Je souhaite la bienvenue, en votre nom à tous, à M. Bruno Cautrès, chercheur CNRS au Centre de recherches politiques de Sciences Po Paris (Cevipof), M. Jean-Daniel Lévy, directeur délégué de Harris Interactive France, et Mme Laure Salvaing, directrice générale des études de l'agence Verian France. M. Cautrès participe à nos débats en visioconférence depuis le Brésil où il assure des enseignements au sein de l'Université de São Paulo.
Je vous remercie tous les trois de vous être rendus disponibles pour échanger avec les membres de la commission sur une problématique à laquelle les pouvoirs publics cherchent des réponses depuis de nombreuses années : la défiance des Français à l'égard des médias. Ce phénomène, déjà ancien, semble s'amplifier. En février 2023, le baromètre de la confiance politique du Cevipof montrait que seuls 28 % des Français avaient extrêmement confiance ou plutôt confiance dans les médias, contre 69 % n'ayant plutôt pas confiance ou pas du tout confiance en eux.
Le journal La Croix et l'agence Verian, dans le trente-septième baromètre sur la confiance des Français dans les médias, parviennent à des conclusions similaires : 54 % des Français pensent que « la plupart du temps, il faut se méfier de ce que disent les médias sur les grands sujets d'actualité », contre 37 % qui estiment au contraire que l'on peut en général leur faire confiance.
Les doutes sur l'impartialité et l'indépendance des journalistes constituent l'une des premières causes de cette défiance à laquelle la loi du 24 novembre 2016, dite « loi Bloche » a souhaité apporter des réponses, notamment en instaurant une obligation pour les entreprises de presse d'adopter une charte déontologique ou en créant des comités d'éthique au sein des services de radio ou de télévision. Mon collègue Inaki Echaniz et moi-même, rapporteurs d'une mission d'évaluation de la loi Bloche, avons constaté au cours de nos travaux que ces deux obligations étaient peu connues, notamment du grand public.
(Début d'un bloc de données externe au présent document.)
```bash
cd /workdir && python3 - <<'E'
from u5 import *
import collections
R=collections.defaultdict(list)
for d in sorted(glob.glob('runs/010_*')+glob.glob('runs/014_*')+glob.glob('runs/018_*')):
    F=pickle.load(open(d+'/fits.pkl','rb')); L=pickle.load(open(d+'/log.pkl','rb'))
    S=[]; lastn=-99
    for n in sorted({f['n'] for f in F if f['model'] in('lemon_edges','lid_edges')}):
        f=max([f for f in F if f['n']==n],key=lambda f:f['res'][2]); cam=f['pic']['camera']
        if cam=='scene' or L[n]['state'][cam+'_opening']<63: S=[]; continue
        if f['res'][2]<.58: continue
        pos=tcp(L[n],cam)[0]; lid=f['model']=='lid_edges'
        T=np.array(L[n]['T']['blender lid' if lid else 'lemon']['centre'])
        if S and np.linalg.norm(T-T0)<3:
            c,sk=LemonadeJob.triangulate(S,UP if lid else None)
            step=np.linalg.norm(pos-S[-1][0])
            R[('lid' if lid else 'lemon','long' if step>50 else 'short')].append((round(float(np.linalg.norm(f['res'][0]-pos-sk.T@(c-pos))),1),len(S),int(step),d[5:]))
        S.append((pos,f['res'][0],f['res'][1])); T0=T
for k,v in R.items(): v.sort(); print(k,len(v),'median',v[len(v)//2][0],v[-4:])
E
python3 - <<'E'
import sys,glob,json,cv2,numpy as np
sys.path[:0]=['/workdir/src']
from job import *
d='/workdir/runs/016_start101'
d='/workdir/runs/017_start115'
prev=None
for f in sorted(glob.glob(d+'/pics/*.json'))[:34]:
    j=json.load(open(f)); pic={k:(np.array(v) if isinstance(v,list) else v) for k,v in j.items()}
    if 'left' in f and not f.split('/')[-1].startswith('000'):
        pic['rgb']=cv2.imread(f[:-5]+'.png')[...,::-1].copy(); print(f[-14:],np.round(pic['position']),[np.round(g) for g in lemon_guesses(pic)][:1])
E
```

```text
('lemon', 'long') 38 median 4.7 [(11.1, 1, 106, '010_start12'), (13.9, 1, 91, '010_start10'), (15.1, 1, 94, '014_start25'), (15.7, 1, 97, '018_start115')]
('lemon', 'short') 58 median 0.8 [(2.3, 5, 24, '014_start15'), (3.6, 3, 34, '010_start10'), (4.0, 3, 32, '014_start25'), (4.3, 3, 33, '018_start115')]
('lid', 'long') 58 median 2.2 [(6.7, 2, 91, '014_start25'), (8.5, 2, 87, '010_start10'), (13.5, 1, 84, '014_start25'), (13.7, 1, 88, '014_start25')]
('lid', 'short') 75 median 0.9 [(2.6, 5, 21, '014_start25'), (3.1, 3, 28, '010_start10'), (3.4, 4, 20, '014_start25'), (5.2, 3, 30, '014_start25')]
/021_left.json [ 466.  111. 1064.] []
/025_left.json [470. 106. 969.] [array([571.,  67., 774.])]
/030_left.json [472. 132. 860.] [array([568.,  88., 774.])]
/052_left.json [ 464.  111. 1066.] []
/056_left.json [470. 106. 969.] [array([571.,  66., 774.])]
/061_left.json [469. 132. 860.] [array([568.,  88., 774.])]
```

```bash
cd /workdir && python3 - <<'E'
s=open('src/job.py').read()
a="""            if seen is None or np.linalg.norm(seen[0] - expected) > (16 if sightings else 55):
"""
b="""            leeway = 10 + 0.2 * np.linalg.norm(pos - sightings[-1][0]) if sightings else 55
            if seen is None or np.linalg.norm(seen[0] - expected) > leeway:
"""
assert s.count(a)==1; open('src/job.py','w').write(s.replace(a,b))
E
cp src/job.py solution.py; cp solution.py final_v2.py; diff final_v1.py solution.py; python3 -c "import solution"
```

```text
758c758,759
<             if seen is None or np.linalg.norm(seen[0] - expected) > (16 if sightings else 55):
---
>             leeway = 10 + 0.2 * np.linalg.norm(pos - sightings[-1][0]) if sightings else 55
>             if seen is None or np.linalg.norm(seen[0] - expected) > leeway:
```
Comment analysez-vous l'évolution de la confiance des Français dans les médias ? Outre le déficit supposé d'indépendance et d'impartialité des journalistes, quels sont les ressorts de la défiance ? Je formule une hypothèse, que vous confirmerez ou infirmerez : n'observe-t-on pas un repli des Français sur un nombre restreint de médias, qui conforte le lectorat dans ses convictions ? Ce phénomène n'alimente-t-il pas la défiance à l'encontre des « mauvais médias », c'est-à-dire ceux qui ne partagent pas vos convictions et qui, de ce fait, seraient forcément biaisés ? En effet, selon le baromètre 2023 de la confiance des Français dans les médias, seulement 50 % d'entre eux déclarent se faire leur opinion sur un sujet d'actualité en confrontant ce qu'en disent plusieurs médias. Comment inciter les Français à des comportements plus pluralistes ? Que nous apprennent les comparaisons avec les pays de l'Union européenne ?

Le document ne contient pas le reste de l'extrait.